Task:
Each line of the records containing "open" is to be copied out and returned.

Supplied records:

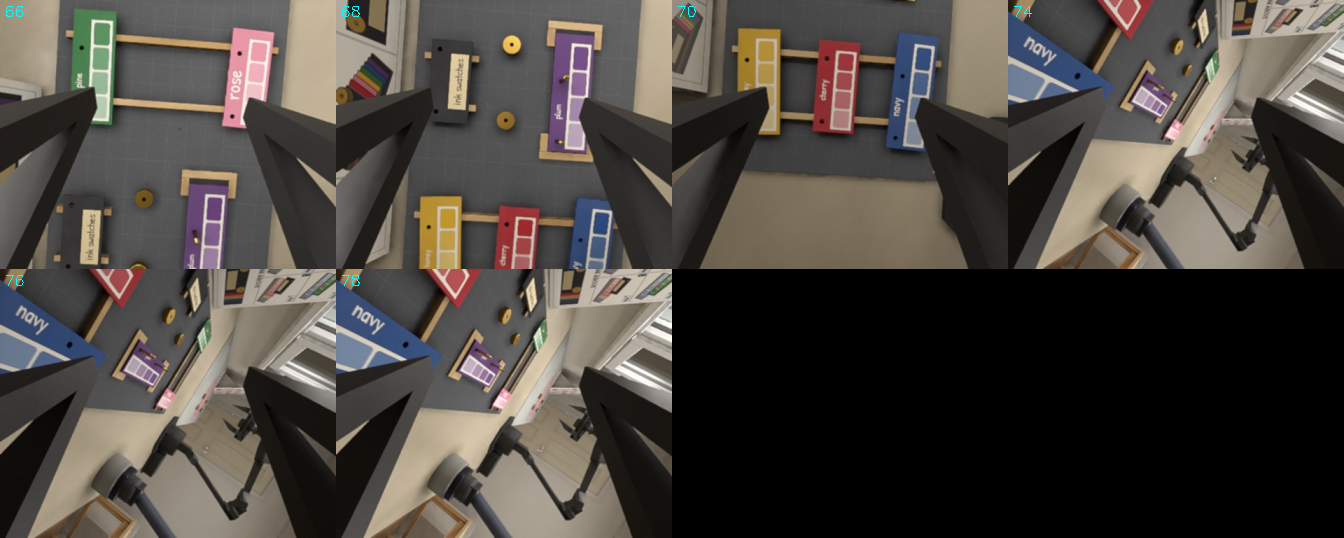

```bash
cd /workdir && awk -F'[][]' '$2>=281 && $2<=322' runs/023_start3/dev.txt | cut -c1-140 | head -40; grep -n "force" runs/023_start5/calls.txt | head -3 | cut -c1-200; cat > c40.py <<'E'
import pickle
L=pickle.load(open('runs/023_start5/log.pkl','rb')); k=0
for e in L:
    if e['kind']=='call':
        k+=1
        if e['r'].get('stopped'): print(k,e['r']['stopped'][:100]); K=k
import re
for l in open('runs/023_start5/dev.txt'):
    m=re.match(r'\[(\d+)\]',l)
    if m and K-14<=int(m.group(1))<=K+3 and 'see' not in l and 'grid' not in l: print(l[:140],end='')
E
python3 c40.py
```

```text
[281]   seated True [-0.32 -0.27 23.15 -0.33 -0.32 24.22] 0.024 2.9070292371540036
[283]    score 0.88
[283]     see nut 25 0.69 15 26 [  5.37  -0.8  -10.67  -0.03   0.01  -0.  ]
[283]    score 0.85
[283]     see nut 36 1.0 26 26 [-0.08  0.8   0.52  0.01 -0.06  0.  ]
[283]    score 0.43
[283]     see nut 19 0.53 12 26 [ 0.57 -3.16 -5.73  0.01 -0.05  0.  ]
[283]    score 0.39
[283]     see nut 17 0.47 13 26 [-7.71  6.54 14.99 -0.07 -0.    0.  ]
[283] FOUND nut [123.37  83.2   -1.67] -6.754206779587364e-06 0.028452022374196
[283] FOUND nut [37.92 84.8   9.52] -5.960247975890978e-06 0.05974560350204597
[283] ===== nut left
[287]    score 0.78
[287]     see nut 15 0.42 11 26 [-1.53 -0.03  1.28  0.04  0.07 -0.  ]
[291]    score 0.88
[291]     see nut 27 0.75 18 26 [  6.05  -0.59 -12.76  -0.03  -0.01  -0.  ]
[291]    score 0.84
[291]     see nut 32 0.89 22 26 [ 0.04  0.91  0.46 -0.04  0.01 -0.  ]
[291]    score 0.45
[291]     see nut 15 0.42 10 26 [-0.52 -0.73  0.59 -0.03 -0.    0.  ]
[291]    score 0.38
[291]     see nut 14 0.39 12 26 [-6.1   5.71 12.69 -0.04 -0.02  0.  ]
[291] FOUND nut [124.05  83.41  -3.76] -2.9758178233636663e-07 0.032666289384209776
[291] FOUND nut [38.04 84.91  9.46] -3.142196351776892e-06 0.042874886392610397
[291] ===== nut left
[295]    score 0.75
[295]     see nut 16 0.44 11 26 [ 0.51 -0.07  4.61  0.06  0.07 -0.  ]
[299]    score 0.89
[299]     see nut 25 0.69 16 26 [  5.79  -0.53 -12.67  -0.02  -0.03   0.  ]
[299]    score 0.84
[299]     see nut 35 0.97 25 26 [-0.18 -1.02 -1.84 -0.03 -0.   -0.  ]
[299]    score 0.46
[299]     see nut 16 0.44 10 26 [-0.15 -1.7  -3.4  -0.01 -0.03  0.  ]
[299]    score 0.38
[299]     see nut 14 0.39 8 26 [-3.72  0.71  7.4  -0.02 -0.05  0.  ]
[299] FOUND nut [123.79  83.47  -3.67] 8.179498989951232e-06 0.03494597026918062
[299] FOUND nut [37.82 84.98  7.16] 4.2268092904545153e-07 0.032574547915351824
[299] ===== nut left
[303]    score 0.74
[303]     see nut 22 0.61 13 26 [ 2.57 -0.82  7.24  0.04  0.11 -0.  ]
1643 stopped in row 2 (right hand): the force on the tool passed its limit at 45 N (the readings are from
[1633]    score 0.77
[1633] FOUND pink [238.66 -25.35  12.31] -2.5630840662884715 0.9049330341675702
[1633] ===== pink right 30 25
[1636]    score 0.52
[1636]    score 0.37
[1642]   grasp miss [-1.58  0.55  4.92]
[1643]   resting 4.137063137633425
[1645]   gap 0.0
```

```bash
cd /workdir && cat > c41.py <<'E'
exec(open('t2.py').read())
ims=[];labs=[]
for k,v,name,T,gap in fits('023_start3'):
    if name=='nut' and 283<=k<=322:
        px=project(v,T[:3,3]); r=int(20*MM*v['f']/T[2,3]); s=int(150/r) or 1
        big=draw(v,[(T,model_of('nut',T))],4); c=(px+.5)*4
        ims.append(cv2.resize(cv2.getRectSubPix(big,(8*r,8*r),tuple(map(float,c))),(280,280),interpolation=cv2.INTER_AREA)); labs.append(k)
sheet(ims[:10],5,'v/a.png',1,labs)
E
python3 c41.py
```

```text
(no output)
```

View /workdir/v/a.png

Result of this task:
L=pickle.load(open('runs/023_start5/log.pkl','rb')); k=0
for l in open('runs/023_start5/dev.txt'):
exec(open('t2.py').read())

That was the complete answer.